Review: Arrest warrant – Mainpark Baby

Depending on your perspective, Aykut Anhan, aka Haftsperre, belongs to the middle hip-hop generation. When his first album “Azzlack” was released in 2010, the iconic riot label Aggro Berlin was already heading towards the exodus. Bushido has long been under the influence of notorious court structures. Ex-Maskenmann Sido was looking for his way to his “ass fuck” escapades.

Ultimately, it turned out once again that hip hop – not only in the USA – is difficult to convert into an adult existence. Unless you switch to the producer department. Or just do marketing…

The rap uncles from Stuttgart are an exception. But in the early 1990s Die Fantastischen Vier had never laid claim to being dangerous uzi-with-war-dog honchos either.

This is what the station district sounds like

With the arrest warrant and its Kurdish-Turkish-German language mix, a new, even more authentic note came into play: The Sound of Bahnhofsviertel. It doesn’t matter whether his stories as a coke seller are “real” or “made up”. He was able to convey this cause very well and, for the moment, also musically convincing. Lines like “Chabos know who Babo is” have entered the German vocabulary.

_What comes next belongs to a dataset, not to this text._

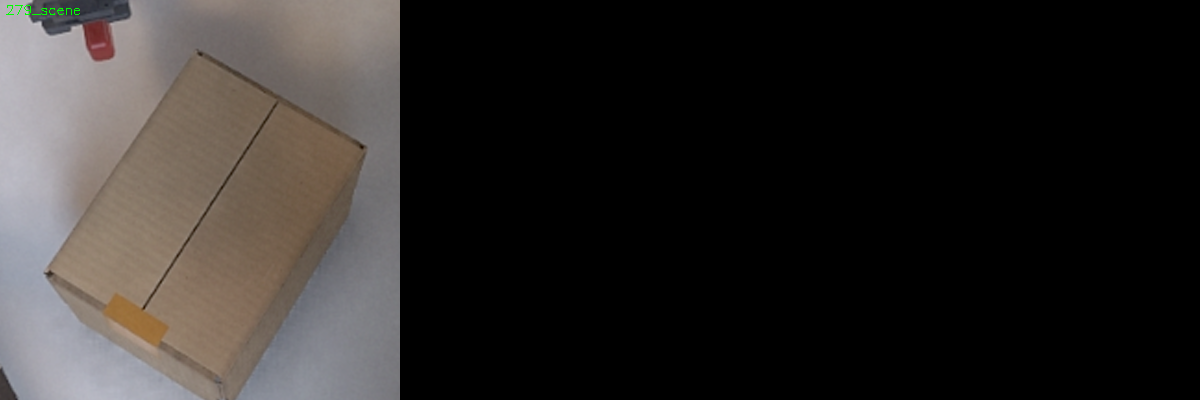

So now the seventh album, with a phalanx of prominent guests. For example UFO 361, Azad or the Frankfurt doyen Kool Azad. The duet with the 21-year-old pop singer Paula Hartmann is remarkable. The opening track “A Smell of Coke” is deliberately sweet. Principle: The young clubber who “just likes the smell of coke” and doesn’t want to take a nose herself. In addition, the fatherly watcher, who reviews the tough early years in terms of pressure refueling.

Musically, this is miles away from “Empire State of Mind” by Jay-Z and Alicia Keys, but the principle should work similarly. A problem, if you can call it that, is the lack of proximity of the German-speaking rappers to the roots of the genre. In short: Hardly any of the rap millionaires under 40 have soul. Then samples from Modern Talking have to be used to create something like “soul”.

A lot of Hessen – even more theater performance

Since the Rödelheim Hartreim project, the Frankfurt version of hip-hop has always been on the go. Even the female counterpart, Sabrina Setlur aka Sister S, was more of a “tough” male projection in her early years. Boris Becker came later.

The Hessian father Moses P (51) is still radio-socialized. After that, it thins out nationwide, musically. Politically correct crews like the Antilopen Gang have far more ideas. But these are rarely heard on lowered sleds on the Sonnenallee.

The 36-year-old arrest warrant (who no longer lives in Offenbach) prominently advertises his Frankfurt origins in 2022. “Mainpark” is a notorious high-rise estate, a kind of “gheddo”, or “where I come from.” That’s all fine, he has mastered the rise “authentically”.

His themes “Chevington & Classics”, “The Brown Bag” or “Pimp” continue to play in the shady hard-core milieu. These only have anything to do with his current reality in retrospect. Arrest Warrant, the life correct gangsta rap performer. Perhaps he should soon turn to subsidy theater. That would have something: arrest warrant at the Berlin Volksbühne.

It is to be expected that “Mainpark” will be number one in the German album charts next week. His label knows how it works with the keyboard of success.

It might be difficult for people over 45 (exceptions prove the rule) to really “listen through” the album. There are definitely brilliant moments. Only: Similar to the German national soccer team, it is not enough to shine for just a few minutes.

Arrest warrant remains the good, tough, totally okay guy. He’s just gotten a little too clever after ten years of great success.